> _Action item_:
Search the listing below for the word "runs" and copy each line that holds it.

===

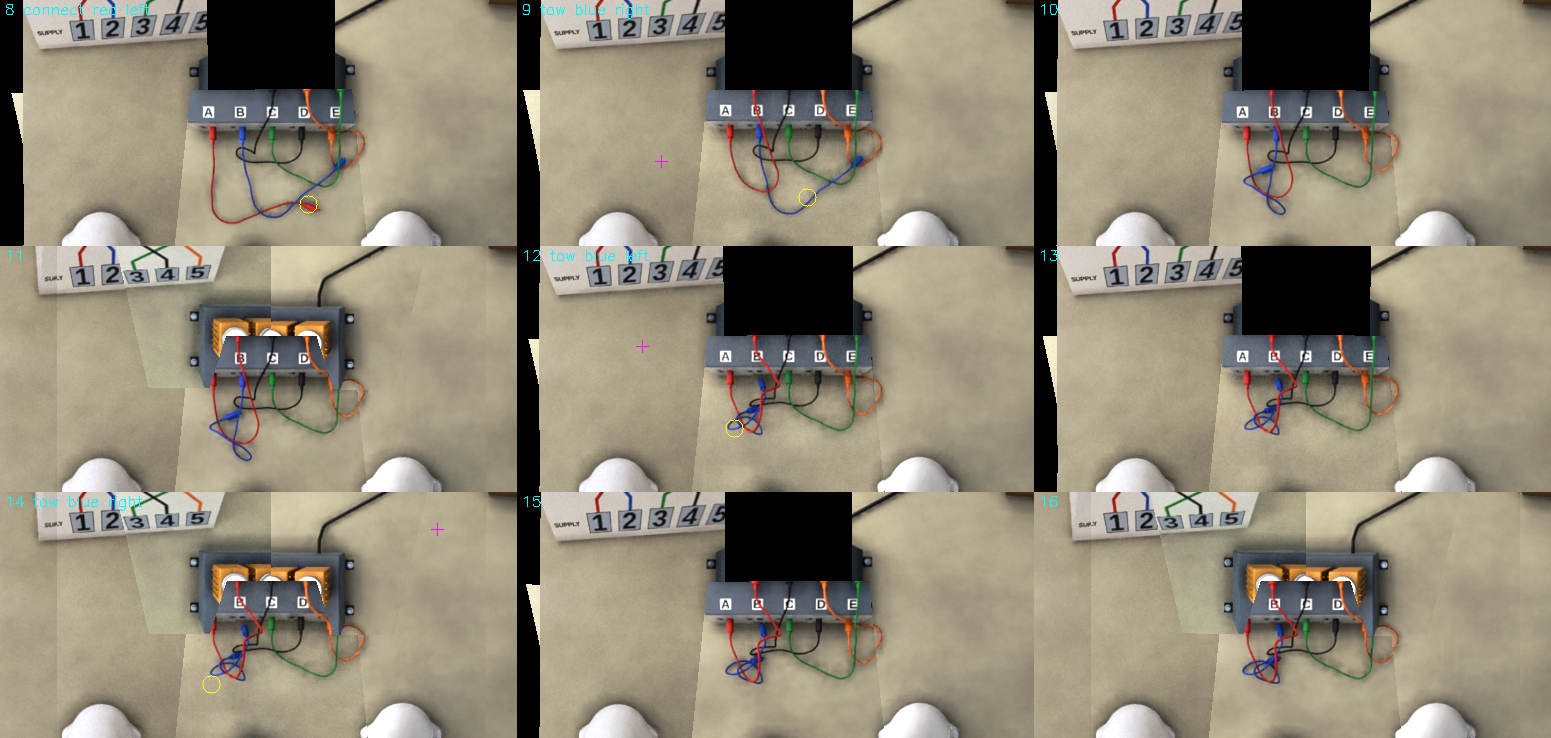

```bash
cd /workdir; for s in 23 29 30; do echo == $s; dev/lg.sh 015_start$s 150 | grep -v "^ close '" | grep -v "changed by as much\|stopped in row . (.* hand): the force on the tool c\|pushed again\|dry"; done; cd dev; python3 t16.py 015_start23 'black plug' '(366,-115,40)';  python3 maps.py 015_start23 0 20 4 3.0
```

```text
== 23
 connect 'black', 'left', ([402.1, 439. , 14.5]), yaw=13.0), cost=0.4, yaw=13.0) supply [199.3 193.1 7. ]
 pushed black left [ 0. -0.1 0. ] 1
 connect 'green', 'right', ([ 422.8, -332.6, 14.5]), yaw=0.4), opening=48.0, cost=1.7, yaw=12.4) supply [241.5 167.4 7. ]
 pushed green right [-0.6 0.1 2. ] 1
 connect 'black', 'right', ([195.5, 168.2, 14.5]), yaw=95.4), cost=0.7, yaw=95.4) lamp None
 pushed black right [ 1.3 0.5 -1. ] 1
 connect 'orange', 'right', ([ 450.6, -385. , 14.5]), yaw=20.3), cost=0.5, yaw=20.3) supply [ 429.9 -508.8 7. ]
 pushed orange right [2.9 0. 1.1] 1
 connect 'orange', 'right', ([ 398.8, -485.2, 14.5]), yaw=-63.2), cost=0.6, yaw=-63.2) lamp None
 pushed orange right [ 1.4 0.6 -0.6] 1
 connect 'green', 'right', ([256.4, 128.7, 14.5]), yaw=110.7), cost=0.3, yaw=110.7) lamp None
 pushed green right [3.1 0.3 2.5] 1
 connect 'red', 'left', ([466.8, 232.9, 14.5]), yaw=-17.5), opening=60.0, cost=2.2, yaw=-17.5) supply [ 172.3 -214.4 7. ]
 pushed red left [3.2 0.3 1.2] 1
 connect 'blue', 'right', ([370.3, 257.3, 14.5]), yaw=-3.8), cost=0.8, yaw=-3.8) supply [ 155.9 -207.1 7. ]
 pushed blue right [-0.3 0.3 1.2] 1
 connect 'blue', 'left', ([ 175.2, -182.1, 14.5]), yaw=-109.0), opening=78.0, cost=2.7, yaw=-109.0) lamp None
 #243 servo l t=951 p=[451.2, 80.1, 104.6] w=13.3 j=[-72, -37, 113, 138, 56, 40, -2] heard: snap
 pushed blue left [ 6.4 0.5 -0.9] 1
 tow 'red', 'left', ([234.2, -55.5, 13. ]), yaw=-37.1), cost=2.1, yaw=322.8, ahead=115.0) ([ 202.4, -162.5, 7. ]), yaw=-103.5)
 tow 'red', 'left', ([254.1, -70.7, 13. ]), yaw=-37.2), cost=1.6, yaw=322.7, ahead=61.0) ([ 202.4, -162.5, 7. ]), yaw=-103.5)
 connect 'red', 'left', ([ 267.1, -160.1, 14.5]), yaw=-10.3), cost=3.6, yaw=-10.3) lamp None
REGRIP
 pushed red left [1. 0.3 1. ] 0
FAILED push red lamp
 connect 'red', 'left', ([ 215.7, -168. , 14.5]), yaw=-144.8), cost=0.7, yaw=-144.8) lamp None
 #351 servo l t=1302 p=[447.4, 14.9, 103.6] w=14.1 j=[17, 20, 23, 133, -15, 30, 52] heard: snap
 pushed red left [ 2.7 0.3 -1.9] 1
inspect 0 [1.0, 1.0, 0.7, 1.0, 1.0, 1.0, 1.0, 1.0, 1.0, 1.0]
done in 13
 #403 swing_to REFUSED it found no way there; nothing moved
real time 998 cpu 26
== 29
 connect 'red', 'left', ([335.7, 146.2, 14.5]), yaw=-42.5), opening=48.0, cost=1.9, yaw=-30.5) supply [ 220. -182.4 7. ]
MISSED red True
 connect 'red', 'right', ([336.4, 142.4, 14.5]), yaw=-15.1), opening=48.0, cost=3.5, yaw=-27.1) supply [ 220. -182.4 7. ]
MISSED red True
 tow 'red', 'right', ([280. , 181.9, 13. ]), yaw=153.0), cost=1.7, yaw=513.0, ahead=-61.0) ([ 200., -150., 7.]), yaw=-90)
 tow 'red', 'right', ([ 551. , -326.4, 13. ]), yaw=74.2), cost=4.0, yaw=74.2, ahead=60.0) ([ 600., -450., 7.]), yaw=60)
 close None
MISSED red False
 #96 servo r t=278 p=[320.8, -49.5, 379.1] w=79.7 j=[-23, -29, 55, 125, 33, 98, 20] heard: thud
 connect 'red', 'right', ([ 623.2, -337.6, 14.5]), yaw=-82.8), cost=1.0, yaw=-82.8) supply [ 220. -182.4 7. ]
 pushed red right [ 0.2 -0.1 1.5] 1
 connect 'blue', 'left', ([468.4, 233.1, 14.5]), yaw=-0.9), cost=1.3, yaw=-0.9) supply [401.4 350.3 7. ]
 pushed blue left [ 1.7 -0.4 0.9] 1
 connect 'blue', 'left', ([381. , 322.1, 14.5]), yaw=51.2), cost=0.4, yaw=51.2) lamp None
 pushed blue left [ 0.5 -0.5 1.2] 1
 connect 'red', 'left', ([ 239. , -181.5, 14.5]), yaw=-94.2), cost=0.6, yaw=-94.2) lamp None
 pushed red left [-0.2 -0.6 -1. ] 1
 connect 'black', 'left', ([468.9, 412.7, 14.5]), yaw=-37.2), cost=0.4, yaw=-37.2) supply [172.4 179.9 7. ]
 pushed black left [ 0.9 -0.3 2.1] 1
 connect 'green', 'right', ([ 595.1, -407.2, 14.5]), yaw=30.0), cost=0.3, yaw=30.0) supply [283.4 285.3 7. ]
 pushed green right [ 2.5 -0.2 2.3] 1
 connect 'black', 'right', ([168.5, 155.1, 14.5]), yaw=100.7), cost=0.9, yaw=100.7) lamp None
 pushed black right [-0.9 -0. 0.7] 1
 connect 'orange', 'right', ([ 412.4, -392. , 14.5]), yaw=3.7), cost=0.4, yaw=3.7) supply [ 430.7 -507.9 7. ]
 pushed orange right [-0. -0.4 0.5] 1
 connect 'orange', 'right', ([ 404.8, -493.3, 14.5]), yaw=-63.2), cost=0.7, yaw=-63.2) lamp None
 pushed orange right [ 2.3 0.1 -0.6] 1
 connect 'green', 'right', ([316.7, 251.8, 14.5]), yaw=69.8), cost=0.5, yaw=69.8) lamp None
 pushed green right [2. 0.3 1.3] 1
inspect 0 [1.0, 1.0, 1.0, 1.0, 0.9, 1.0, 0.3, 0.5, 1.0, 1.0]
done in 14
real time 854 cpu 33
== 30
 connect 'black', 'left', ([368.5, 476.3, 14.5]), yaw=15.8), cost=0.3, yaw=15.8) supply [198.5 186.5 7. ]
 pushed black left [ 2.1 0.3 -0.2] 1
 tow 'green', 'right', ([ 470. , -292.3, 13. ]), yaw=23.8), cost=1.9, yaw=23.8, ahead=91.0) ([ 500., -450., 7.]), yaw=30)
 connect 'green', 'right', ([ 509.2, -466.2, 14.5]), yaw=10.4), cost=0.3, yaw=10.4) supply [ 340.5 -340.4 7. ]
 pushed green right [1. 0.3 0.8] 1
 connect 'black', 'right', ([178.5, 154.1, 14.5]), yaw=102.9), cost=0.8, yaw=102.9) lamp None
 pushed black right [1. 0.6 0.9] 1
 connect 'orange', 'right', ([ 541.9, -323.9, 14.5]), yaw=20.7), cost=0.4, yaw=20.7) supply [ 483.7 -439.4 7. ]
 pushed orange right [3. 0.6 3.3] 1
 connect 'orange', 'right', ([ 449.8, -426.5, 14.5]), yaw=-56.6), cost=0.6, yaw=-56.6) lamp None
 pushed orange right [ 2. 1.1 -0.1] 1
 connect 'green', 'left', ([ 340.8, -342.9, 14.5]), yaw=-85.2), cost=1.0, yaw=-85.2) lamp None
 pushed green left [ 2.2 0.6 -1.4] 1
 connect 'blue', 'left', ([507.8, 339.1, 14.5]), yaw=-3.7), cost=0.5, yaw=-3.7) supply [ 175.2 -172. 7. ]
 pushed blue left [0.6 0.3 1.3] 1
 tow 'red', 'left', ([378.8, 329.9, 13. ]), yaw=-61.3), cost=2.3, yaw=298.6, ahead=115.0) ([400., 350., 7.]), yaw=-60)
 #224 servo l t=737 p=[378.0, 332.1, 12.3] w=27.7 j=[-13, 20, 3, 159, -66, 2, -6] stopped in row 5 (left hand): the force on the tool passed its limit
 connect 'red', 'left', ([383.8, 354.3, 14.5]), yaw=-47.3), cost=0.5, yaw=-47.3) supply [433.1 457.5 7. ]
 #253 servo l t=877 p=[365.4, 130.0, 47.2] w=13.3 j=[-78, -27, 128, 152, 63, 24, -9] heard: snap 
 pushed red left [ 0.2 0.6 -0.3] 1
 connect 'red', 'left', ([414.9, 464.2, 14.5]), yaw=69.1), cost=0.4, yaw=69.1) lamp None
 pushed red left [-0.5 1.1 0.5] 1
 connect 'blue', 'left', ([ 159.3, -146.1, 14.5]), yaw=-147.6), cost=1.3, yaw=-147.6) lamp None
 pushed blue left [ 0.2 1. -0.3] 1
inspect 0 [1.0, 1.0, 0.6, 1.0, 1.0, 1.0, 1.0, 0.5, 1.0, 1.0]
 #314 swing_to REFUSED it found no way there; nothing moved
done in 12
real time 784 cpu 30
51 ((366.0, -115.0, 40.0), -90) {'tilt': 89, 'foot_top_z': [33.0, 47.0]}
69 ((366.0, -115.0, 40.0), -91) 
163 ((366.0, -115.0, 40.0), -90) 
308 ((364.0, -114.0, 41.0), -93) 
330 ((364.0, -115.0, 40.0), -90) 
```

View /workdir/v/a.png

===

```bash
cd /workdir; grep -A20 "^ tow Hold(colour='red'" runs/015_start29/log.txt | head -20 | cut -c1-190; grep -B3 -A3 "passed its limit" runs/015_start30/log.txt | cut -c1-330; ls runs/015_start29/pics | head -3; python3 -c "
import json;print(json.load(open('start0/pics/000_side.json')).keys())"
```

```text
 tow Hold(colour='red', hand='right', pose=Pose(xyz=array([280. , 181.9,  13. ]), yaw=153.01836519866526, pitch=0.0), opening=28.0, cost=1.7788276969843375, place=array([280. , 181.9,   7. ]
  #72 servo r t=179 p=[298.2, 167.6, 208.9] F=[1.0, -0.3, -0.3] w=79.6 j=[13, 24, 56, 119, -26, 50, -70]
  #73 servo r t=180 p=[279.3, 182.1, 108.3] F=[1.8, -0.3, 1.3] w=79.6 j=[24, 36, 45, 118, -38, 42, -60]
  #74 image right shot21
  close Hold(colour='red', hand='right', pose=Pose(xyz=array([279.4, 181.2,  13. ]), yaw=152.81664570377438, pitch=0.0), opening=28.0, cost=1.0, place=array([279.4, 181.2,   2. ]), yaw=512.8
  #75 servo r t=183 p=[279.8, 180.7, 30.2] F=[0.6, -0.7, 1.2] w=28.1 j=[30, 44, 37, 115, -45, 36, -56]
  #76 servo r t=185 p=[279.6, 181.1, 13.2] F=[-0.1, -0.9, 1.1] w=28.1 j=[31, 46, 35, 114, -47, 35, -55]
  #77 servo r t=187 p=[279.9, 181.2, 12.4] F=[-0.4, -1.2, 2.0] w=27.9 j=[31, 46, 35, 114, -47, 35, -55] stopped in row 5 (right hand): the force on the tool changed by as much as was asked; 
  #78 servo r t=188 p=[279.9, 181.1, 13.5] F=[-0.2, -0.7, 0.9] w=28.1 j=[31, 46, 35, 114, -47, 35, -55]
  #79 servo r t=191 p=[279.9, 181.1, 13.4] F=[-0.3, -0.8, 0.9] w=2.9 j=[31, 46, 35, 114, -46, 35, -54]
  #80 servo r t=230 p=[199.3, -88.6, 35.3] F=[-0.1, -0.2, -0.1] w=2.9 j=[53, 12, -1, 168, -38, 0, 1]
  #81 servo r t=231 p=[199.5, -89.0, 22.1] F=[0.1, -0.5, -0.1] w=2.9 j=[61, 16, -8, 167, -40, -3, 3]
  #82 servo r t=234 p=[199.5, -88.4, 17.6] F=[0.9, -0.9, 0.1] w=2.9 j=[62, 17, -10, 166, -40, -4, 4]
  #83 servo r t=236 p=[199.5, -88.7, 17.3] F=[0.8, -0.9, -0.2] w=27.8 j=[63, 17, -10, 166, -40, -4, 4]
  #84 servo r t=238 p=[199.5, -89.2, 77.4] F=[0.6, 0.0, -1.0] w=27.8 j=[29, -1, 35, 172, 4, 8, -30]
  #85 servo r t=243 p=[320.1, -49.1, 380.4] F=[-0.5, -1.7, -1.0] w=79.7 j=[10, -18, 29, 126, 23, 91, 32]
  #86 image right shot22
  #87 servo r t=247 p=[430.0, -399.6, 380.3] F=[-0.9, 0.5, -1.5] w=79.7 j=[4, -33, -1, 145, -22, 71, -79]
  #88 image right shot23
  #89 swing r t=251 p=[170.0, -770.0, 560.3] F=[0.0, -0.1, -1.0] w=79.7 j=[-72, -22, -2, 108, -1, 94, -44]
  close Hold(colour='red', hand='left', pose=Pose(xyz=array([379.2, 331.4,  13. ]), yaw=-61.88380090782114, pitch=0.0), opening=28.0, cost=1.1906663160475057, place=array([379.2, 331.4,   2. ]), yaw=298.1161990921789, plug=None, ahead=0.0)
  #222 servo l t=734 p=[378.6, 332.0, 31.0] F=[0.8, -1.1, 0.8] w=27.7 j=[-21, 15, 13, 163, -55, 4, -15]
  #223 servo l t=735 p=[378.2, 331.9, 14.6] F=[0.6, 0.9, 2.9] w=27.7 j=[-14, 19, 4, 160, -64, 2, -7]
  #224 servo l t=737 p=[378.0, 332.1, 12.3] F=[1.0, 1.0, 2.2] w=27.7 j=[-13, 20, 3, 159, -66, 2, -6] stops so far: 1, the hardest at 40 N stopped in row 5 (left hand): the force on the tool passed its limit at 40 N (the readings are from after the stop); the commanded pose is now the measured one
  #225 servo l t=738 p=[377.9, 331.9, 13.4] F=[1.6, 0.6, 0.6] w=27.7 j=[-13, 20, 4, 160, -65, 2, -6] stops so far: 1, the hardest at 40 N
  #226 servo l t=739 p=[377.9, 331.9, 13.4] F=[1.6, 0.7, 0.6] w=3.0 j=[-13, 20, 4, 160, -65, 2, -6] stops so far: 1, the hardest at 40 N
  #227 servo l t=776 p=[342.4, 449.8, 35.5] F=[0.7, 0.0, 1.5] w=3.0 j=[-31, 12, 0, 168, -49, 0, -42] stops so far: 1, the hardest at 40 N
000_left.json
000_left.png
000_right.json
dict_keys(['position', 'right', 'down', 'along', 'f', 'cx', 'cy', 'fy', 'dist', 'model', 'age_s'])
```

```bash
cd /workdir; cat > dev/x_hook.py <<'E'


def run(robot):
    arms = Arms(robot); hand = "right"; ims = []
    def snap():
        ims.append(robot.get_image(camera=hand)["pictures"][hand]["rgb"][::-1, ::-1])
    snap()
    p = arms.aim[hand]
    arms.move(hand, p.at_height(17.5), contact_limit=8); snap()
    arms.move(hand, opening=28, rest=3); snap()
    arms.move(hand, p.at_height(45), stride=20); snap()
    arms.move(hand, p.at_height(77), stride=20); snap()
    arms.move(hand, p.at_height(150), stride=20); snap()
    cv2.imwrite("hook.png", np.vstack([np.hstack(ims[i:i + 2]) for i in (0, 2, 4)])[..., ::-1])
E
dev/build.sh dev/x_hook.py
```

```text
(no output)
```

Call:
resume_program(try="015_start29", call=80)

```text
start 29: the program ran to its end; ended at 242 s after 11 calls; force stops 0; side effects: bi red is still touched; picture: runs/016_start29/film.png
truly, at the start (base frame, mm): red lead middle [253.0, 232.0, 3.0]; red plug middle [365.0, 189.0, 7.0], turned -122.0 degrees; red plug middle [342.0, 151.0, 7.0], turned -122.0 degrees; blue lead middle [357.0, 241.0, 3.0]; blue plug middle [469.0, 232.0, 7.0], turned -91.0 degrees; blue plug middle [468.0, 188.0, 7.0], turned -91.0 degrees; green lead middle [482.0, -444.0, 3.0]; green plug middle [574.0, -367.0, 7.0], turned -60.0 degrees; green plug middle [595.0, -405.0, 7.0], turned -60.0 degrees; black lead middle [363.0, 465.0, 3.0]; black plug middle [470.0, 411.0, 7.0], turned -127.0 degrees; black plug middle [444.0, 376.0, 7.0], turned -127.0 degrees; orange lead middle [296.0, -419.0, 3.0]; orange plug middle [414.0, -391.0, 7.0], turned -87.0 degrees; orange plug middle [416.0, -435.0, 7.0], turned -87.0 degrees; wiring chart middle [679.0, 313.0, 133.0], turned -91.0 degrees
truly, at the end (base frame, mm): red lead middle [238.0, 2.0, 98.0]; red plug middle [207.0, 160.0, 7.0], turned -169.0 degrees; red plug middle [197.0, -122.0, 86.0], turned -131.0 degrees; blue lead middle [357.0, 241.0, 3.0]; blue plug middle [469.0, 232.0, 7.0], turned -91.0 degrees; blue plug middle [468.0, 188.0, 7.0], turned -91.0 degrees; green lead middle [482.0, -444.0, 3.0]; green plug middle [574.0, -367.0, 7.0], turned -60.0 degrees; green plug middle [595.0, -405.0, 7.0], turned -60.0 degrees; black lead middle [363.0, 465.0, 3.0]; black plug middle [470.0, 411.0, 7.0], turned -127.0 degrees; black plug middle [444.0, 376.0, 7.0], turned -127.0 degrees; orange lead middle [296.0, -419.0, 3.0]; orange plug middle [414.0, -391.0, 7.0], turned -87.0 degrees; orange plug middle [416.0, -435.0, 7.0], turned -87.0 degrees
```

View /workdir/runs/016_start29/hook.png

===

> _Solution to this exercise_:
cd /workdir; grep -A20 "^ tow Hold(colour='red'" runs/015_start29/log.txt | head -20 | cut -c1-190; grep -B3 -A3 "passed its limit" runs/015_start30/log.txt | cut -c1-330; ls runs/015_start29/pics | head -3; python3 -c "
start 29: the program ran to its end; ended at 242 s after 11 calls; force stops 0; side effects: bi red is still touched; picture: runs/016_start29/film.png
View /workdir/runs/016_start29/hook.png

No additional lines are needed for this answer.